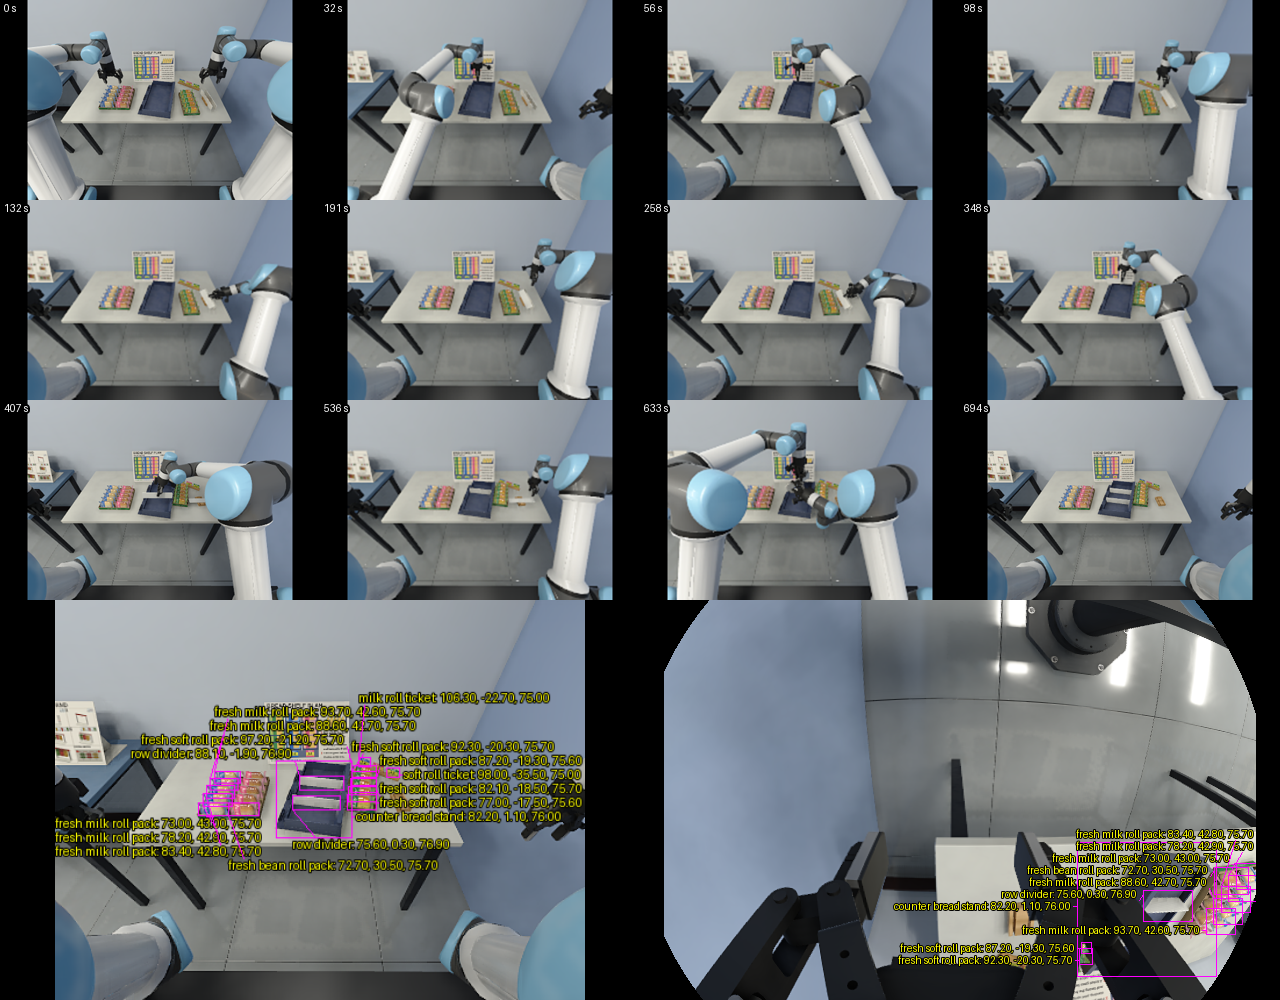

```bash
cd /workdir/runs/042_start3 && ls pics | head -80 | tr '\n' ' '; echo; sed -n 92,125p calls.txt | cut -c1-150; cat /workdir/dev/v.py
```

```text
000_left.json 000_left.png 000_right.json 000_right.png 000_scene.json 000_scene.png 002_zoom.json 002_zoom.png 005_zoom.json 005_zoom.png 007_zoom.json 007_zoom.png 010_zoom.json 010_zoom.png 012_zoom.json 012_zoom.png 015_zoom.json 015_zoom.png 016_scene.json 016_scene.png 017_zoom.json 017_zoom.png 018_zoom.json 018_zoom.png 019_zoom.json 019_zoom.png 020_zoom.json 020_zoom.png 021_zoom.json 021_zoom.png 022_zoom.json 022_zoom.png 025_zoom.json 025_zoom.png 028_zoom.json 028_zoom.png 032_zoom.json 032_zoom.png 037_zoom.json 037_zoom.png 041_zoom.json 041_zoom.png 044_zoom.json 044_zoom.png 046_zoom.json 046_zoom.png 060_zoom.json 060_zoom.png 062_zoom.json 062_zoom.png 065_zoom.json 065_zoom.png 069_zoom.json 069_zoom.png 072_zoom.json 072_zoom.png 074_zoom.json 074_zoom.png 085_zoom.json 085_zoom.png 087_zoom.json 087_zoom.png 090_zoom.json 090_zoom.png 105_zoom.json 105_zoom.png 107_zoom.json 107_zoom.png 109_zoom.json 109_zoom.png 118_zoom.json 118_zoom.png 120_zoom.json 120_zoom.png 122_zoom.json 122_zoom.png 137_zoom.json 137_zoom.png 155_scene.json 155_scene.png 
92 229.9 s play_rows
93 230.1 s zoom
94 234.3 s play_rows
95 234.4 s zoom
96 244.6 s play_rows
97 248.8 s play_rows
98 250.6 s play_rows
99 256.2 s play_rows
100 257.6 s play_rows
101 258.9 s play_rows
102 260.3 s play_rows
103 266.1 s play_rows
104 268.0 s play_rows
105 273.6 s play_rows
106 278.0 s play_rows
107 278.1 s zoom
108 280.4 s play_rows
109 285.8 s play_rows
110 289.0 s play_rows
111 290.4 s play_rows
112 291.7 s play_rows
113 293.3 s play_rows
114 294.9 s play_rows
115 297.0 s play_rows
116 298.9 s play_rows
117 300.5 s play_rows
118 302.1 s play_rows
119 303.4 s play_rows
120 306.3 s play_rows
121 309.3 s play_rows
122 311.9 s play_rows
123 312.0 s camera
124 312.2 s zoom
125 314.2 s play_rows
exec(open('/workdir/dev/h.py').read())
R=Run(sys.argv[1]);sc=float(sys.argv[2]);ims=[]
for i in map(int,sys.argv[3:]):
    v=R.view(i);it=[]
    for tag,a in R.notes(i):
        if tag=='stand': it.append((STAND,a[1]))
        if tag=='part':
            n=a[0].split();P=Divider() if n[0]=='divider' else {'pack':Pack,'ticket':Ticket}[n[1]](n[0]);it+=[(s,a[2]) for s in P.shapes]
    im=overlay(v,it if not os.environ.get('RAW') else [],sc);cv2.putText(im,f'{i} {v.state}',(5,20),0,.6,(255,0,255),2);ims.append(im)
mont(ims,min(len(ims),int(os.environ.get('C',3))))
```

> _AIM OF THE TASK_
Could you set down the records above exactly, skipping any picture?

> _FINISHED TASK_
```bash
cd /workdir/runs/042_start3 && ls pics | head -80 | tr '\n' ' '; echo; sed -n 92,125p calls.txt | cut -c1-150; cat /workdir/dev/v.py
```

```text
000_left.json 000_left.png 000_right.json 000_right.png 000_scene.json 000_scene.png 002_zoom.json 002_zoom.png 005_zoom.json 005_zoom.png 007_zoom.json 007_zoom.png 010_zoom.json 010_zoom.png 012_zoom.json 012_zoom.png 015_zoom.json 015_zoom.png 016_scene.json 016_scene.png 017_zoom.json 017_zoom.png 018_zoom.json 018_zoom.png 019_zoom.json 019_zoom.png 020_zoom.json 020_zoom.png 021_zoom.json 021_zoom.png 022_zoom.json 022_zoom.png 025_zoom.json 025_zoom.png 028_zoom.json 028_zoom.png 032_zoom.json 032_zoom.png 037_zoom.json 037_zoom.png 041_zoom.json 041_zoom.png 044_zoom.json 044_zoom.png 046_zoom.json 046_zoom.png 060_zoom.json 060_zoom.png 062_zoom.json 062_zoom.png 065_zoom.json 065_zoom.png 069_zoom.json 069_zoom.png 072_zoom.json 072_zoom.png 074_zoom.json 074_zoom.png 085_zoom.json 085_zoom.png 087_zoom.json 087_zoom.png 090_zoom.json 090_zoom.png 105_zoom.json 105_zoom.png 107_zoom.json 107_zoom.png 109_zoom.json 109_zoom.png 118_zoom.json 118_zoom.png 120_zoom.json 120_zoom.png 122_zoom.json 122_zoom.png 137_zoom.json 137_zoom.png 155_scene.json 155_scene.png 
92 229.9 s play_rows
93 230.1 s zoom
94 234.3 s play_rows
95 234.4 s zoom
96 244.6 s play_rows
97 248.8 s play_rows
98 250.6 s play_rows
99 256.2 s play_rows
100 257.6 s play_rows
101 258.9 s play_rows
102 260.3 s play_rows
103 266.1 s play_rows
104 268.0 s play_rows
105 273.6 s play_rows
106 278.0 s play_rows
107 278.1 s zoom
108 280.4 s play_rows
109 285.8 s play_rows
110 289.0 s play_rows
111 290.4 s play_rows
112 291.7 s play_rows
113 293.3 s play_rows
114 294.9 s play_rows
115 297.0 s play_rows
116 298.9 s play_rows
117 300.5 s play_rows
118 302.1 s play_rows
119 303.4 s play_rows
120 306.3 s play_rows
121 309.3 s play_rows
122 311.9 s play_rows
123 312.0 s camera
124 312.2 s zoom
125 314.2 s play_rows
exec(open('/workdir/dev/h.py').read())
R=Run(sys.argv[1]);sc=float(sys.argv[2]);ims=[]
for i in map(int,sys.argv[3:]):
    v=R.view(i);it=[]
    for tag,a in R.notes(i):
        if tag=='stand': it.append((STAND,a[1]))
        if tag=='part':
            n=a[0].split();P=Divider() if n[0]=='divider' else {'pack':Pack,'ticket':Ticket}[n[1]](n[0]);it+=[(s,a[2]) for s in P.shapes]
    im=overlay(v,it if not os.environ.get('RAW') else [],sc);cv2.putText(im,f'{i} {v.state}',(5,20),0,.6,(255,0,255),2);ims.append(im)
mont(ims,min(len(ims),int(os.environ.get('C',3))))
```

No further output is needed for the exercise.